Contributions
Abstract: EP726
Type: E-Poster Presentation
Session title: Gene therapy, cellular immunotherapy and vaccination - Biology & Translational Research
Background
CD19-targeted chimeric antigen receptor (CAR)-T cell is an approved cell therapy for the treatment of patients diagnosed with several subtypes of B cell lymphoma. Besides, monitoring CAR-T cell levels during follow-up is mandatory in order to ensure treatment success. Multiparametric flow cytometry (MFC) has proven to be an efficient method. However, improving follow-up with complementary approaches, such as qPCR could also be useful. CAR structure of both Tisagenlecleucel (Tisa-cel) (Kymriah®) and Axicabtagén Ciloleucel (Axi-cel) (Yescarta®) shares the FMC63 single chain variable fragment domain, which sequence is known, enabling their monitoring by qPCR.
Aims
To evaluate the utility of FMC63-specific qPCR for the detection of CAR-T cell levels during follow-up in patients treated with this therapy.
Methods
Twenty-nine patients diagnosed with a B-cell lymphoma who underwent CAR-T therapy with Axi-cel (8) and Tisa-cel (21) between June 2019 and January 2021 were included in this study. Peripheral blood (PB) samples were collected in EDTA tubes at days +7, +14, +30 and +90 (23, 24, 25 and 14 samples, respectively) from CAR-T administration, analyzing a total of 86 PB samples. In addition, nine tumor samples from eight patients were obtained from core needle biopsies. DNA was purified from PB samples using the Maxwell 16 Blood DNA Purification Kit (Promega, USA). Tumor samples were cut and disaggregated and DNA was purified using the QIAamp DNA Mini Kit (Qiagen). FMC63-specific qPCR was carried out in DNA samples, using primers and conditions previously described. For CAR-T quantification we first obtained the percentage of CAR-T cells through the ΔΔCt method (using a 100% CAR-T cell DNA sample) followed by a estimation of the absolute number of CAR-T cells from total cell count. MFC was performed on a DxFLEX cytometer (Beckman Coulter), using CD19 (20-291) protein-FITC (ACRO Biosystems). Quantitative variables were expressed as median and range. Comparison between CAR-T cells detection by MFC and qPCR was analyzed using the Pearson correlation test.
Results
There was an optimal positive correlation between qPCR and MFC for the detection of CAR-T cells, demonstrating the usefulness of qPCR (Figure 1). Median number of CAR-T cells detected by qPCR was greater than those detected by MFC at days +7 and +14, as opposed to days +30 and +90 (Figure 1). This is probably because CAR-T cell contains a variable copy number of FMC63 sequence and at the time of CAR-T expansion (days +7 and +14), these differences could be greater. At later stages, CAR-T cell percentage over the total number of cells is lower and the sensitivity of qPCR method is not comparable to MFC, which is able to analyze a greater number of cells.
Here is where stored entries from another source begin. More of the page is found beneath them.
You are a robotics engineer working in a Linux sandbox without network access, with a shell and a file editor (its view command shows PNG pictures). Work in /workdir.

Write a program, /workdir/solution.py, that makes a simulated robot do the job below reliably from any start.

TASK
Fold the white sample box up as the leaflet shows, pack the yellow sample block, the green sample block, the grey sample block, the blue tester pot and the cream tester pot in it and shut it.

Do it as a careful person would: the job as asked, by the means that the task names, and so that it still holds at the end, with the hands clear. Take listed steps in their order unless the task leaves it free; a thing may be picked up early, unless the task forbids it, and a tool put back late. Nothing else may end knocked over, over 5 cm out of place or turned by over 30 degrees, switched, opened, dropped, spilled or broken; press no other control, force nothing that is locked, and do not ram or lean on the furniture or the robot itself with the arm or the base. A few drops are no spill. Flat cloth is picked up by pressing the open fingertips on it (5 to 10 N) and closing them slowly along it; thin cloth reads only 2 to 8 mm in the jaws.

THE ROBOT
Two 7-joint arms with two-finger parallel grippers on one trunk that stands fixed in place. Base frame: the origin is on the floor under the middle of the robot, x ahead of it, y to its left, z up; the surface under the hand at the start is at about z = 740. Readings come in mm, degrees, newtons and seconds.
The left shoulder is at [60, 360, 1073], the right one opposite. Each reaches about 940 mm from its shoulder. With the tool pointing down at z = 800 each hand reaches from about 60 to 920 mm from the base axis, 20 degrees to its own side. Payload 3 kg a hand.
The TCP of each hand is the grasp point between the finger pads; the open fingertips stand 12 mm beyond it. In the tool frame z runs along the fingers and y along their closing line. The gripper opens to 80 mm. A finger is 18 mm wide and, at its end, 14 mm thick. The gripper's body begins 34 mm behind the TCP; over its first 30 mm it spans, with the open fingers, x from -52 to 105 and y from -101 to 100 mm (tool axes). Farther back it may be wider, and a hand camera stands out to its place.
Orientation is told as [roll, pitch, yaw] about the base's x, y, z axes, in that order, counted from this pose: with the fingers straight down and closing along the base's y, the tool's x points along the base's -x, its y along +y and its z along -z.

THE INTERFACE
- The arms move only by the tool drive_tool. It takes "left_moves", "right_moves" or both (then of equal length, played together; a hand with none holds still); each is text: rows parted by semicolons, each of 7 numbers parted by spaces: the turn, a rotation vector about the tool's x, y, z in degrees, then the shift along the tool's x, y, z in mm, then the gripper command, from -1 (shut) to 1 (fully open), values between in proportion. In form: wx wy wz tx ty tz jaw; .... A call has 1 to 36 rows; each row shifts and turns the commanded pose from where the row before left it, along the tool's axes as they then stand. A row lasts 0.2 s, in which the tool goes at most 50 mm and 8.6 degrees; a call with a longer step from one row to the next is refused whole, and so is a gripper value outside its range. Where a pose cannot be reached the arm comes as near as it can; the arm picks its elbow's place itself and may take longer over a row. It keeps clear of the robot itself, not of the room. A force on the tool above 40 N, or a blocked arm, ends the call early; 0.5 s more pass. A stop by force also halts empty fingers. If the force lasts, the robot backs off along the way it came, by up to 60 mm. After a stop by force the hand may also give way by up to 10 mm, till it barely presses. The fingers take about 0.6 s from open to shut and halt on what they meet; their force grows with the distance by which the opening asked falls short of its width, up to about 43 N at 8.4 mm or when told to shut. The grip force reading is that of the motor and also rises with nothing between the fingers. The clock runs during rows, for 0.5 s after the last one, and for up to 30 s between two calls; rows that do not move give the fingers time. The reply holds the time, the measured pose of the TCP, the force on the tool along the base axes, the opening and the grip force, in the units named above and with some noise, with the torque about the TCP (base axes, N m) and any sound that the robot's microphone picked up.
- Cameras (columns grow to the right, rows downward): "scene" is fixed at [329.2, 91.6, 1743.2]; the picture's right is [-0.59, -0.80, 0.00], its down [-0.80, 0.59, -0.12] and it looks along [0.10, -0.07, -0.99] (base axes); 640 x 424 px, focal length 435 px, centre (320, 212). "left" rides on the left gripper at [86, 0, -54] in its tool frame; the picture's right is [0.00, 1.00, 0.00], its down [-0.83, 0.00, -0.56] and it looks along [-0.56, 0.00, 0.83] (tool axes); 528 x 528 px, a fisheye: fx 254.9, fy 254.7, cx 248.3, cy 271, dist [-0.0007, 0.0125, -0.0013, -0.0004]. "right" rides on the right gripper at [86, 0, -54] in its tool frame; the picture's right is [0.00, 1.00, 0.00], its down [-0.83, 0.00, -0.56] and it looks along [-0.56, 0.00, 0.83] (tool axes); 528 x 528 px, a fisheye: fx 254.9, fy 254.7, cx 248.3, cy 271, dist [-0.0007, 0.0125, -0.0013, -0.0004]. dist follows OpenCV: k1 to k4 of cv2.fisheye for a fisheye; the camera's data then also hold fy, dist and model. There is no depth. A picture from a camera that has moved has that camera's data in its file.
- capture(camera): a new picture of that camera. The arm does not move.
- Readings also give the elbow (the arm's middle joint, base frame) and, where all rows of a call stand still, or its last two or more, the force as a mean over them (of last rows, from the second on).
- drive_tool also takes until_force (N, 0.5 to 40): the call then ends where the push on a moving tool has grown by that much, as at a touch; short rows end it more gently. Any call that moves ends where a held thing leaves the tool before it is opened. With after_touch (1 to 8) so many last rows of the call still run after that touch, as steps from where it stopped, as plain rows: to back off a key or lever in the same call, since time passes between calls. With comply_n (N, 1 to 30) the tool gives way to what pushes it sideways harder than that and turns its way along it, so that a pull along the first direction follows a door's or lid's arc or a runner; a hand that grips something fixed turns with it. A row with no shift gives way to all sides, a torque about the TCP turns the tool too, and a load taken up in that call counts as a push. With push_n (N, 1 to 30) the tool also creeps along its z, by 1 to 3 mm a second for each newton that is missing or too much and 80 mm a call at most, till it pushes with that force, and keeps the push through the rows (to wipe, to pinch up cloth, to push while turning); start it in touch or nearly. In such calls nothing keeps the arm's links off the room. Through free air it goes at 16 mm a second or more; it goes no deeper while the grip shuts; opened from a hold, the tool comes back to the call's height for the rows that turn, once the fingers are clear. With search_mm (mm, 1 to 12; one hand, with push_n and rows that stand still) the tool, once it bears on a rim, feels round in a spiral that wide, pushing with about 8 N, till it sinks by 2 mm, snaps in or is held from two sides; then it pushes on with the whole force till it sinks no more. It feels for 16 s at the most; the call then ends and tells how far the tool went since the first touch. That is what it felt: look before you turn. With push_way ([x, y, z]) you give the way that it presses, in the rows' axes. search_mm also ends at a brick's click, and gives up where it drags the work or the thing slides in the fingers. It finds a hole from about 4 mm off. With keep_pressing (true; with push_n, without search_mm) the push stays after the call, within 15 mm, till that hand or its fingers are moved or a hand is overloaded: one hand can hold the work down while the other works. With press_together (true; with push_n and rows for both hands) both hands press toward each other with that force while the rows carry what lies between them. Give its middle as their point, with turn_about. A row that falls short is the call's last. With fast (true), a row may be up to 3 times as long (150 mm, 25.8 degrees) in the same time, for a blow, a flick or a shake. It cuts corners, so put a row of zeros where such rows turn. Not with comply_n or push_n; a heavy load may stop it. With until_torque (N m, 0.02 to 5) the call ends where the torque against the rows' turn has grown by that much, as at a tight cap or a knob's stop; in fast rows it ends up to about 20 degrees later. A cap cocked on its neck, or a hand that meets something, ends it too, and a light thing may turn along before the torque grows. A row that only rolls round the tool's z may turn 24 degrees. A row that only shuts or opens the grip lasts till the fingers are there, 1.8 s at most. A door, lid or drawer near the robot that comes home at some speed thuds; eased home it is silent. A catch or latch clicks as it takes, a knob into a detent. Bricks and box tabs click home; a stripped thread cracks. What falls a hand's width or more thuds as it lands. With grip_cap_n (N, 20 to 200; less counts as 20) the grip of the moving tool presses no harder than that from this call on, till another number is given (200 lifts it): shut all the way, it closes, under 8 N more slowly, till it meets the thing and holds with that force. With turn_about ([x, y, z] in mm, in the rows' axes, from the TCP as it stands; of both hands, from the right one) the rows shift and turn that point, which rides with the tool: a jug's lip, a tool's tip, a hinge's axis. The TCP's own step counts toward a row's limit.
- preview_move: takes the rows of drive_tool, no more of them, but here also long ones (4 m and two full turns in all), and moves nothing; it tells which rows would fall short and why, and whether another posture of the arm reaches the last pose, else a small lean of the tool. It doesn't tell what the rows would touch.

These facts may also explain the 22 samples in which CAR-T cells were detected by CMF and not by qPCR, since percentage of CAR-T in these samples was lower than 0.5% of total cells. (Figure 1). In respect of tumor samples, CAR-T cells were detected by qPCR in three out nine. Since fresh sample is not needed, qPCR demonstrates its superiority over MFC in terms of detection of CAR-T in tissue samples.
Conclusion
Although qPCR is a reliable method for measuring CAR-T cell levels in patients undergoing this therapy, showing a good correlation with MFC, its sensitivity may not be sufficient at later stages of treatment. Approaches such as the application of qPCR in isolated T-cells or the use of digital PCR, could improve its usefulness in CAR-T cell monitoring.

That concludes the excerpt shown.